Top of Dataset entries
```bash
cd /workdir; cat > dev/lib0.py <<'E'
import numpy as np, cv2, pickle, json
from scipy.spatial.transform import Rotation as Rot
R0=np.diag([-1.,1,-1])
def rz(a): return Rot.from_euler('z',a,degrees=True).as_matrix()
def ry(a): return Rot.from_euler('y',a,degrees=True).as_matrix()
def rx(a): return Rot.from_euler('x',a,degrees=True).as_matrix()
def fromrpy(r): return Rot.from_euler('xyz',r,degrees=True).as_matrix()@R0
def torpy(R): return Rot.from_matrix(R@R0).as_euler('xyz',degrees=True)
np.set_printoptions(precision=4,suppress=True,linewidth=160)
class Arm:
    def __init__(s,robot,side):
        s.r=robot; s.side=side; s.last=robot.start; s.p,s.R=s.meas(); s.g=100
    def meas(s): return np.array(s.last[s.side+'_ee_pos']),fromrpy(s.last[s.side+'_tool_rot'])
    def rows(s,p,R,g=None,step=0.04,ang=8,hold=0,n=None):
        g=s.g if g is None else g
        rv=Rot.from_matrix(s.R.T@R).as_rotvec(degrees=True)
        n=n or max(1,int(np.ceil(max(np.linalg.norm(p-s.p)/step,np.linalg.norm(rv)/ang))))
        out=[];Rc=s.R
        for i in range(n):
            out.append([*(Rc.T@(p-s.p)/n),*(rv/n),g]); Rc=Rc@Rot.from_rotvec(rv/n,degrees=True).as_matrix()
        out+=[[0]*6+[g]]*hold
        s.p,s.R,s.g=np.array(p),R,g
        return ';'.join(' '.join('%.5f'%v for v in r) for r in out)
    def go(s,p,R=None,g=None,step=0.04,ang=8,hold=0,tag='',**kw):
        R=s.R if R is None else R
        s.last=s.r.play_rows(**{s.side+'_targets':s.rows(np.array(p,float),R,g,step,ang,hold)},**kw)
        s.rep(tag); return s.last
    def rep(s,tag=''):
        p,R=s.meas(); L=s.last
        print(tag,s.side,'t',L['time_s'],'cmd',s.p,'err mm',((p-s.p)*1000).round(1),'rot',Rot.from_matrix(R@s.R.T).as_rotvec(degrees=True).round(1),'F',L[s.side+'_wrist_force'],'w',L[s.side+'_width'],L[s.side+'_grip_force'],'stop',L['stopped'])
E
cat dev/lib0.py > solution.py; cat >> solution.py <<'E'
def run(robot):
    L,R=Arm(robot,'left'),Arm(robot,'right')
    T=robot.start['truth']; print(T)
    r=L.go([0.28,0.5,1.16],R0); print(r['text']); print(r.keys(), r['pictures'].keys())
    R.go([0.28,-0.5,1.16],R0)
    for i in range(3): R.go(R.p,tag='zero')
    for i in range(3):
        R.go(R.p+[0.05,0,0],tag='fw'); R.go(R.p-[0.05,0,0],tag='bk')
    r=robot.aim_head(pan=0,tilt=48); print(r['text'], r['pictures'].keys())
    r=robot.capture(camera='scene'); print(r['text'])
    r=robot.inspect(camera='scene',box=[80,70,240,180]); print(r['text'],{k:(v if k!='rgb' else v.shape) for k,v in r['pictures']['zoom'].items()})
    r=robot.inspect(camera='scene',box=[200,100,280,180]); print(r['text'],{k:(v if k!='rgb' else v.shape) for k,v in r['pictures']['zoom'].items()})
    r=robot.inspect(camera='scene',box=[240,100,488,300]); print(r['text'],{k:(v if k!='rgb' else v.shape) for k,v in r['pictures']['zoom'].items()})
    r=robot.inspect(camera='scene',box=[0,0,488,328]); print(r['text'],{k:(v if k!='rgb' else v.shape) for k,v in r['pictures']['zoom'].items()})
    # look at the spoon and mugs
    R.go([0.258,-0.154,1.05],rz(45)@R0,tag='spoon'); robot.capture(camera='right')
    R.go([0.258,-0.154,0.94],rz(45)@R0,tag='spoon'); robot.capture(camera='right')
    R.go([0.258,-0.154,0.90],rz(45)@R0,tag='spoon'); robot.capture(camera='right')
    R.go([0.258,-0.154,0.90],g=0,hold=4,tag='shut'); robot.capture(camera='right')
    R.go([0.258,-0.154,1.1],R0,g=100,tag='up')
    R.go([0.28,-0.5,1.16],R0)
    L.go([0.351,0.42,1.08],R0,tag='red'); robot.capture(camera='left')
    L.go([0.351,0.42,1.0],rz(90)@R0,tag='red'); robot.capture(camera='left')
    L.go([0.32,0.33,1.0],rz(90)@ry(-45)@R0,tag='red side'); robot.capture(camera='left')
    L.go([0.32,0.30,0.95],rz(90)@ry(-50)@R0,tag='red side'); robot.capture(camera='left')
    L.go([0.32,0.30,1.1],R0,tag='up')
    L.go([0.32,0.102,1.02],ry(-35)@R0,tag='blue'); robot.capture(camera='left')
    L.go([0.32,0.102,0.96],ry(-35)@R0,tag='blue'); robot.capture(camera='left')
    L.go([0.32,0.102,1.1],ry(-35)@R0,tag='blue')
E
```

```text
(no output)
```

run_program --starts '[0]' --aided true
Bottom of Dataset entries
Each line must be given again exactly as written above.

```bash
cd /workdir; cat > dev/lib0.py <<'E'
import numpy as np, cv2, pickle, json
from scipy.spatial.transform import Rotation as Rot
R0=np.diag([-1.,1,-1])
def rz(a): return Rot.from_euler('z',a,degrees=True).as_matrix()
def ry(a): return Rot.from_euler('y',a,degrees=True).as_matrix()
def rx(a): return Rot.from_euler('x',a,degrees=True).as_matrix()
def fromrpy(r): return Rot.from_euler('xyz',r,degrees=True).as_matrix()@R0
def torpy(R): return Rot.from_matrix(R@R0).as_euler('xyz',degrees=True)
np.set_printoptions(precision=4,suppress=True,linewidth=160)
class Arm:
    def __init__(s,robot,side):
        s.r=robot; s.side=side; s.last=robot.start; s.p,s.R=s.meas(); s.g=100
    def meas(s): return np.array(s.last[s.side+'_ee_pos']),fromrpy(s.last[s.side+'_tool_rot'])
    def rows(s,p,R,g=None,step=0.04,ang=8,hold=0,n=None):
        g=s.g if g is None else g
        rv=Rot.from_matrix(s.R.T@R).as_rotvec(degrees=True)
        n=n or max(1,int(np.ceil(max(np.linalg.norm(p-s.p)/step,np.linalg.norm(rv)/ang))))
        out=[];Rc=s.R
        for i in range(n):
            out.append([*(Rc.T@(p-s.p)/n),*(rv/n),g]); Rc=Rc@Rot.from_rotvec(rv/n,degrees=True).as_matrix()
        out+=[[0]*6+[g]]*hold
        s.p,s.R,s.g=np.array(p),R,g
        return ';'.join(' '.join('%.5f'%v for v in r) for r in out)
    def go(s,p,R=None,g=None,step=0.04,ang=8,hold=0,tag='',**kw):
        R=s.R if R is None else R
        s.last=s.r.play_rows(**{s.side+'_targets':s.rows(np.array(p,float),R,g,step,ang,hold)},**kw)
        s.rep(tag); return s.last
    def rep(s,tag=''):
        p,R=s.meas(); L=s.last
        print(tag,s.side,'t',L['time_s'],'cmd',s.p,'err mm',((p-s.p)*1000).round(1),'rot',Rot.from_matrix(R@s.R.T).as_rotvec(degrees=True).round(1),'F',L[s.side+'_wrist_force'],'w',L[s.side+'_width'],L[s.side+'_grip_force'],'stop',L['stopped'])
E
cat dev/lib0.py > solution.py; cat >> solution.py <<'E'
def run(robot):
    L,R=Arm(robot,'left'),Arm(robot,'right')
    T=robot.start['truth']; print(T)
    r=L.go([0.28,0.5,1.16],R0); print(r['text']); print(r.keys(), r['pictures'].keys())
    R.go([0.28,-0.5,1.16],R0)
    for i in range(3): R.go(R.p,tag='zero')
    for i in range(3):
        R.go(R.p+[0.05,0,0],tag='fw'); R.go(R.p-[0.05,0,0],tag='bk')
    r=robot.aim_head(pan=0,tilt=48); print(r['text'], r['pictures'].keys())
    r=robot.capture(camera='scene'); print(r['text'])
    r=robot.inspect(camera='scene',box=[80,70,240,180]); print(r['text'],{k:(v if k!='rgb' else v.shape) for k,v in r['pictures']['zoom'].items()})
    r=robot.inspect(camera='scene',box=[200,100,280,180]); print(r['text'],{k:(v if k!='rgb' else v.shape) for k,v in r['pictures']['zoom'].items()})
    r=robot.inspect(camera='scene',box=[240,100,488,300]); print(r['text'],{k:(v if k!='rgb' else v.shape) for k,v in r['pictures']['zoom'].items()})
    r=robot.inspect(camera='scene',box=[0,0,488,328]); print(r['text'],{k:(v if k!='rgb' else v.shape) for k,v in r['pictures']['zoom'].items()})
    # look at the spoon and mugs
    R.go([0.258,-0.154,1.05],rz(45)@R0,tag='spoon'); robot.capture(camera='right')
    R.go([0.258,-0.154,0.94],rz(45)@R0,tag='spoon'); robot.capture(camera='right')
    R.go([0.258,-0.154,0.90],rz(45)@R0,tag='spoon'); robot.capture(camera='right')
    R.go([0.258,-0.154,0.90],g=0,hold=4,tag='shut'); robot.capture(camera='right')
    R.go([0.258,-0.154,1.1],R0,g=100,tag='up')
    R.go([0.28,-0.5,1.16],R0)
    L.go([0.351,0.42,1.08],R0,tag='red'); robot.capture(camera='left')
    L.go([0.351,0.42,1.0],rz(90)@R0,tag='red'); robot.capture(camera='left')
    L.go([0.32,0.33,1.0],rz(90)@ry(-45)@R0,tag='red side'); robot.capture(camera='left')
    L.go([0.32,0.30,0.95],rz(90)@ry(-50)@R0,tag='red side'); robot.capture(camera='left')
    L.go([0.32,0.30,1.1],R0,tag='up')
    L.go([0.32,0.102,1.02],ry(-35)@R0,tag='blue'); robot.capture(camera='left')
    L.go([0.32,0.102,0.96],ry(-35)@R0,tag='blue'); robot.capture(camera='left')
    L.go([0.32,0.102,1.1],ry(-35)@R0,tag='blue')
E
```

```text
(no output)
```

run_program --starts '[0]' --aided true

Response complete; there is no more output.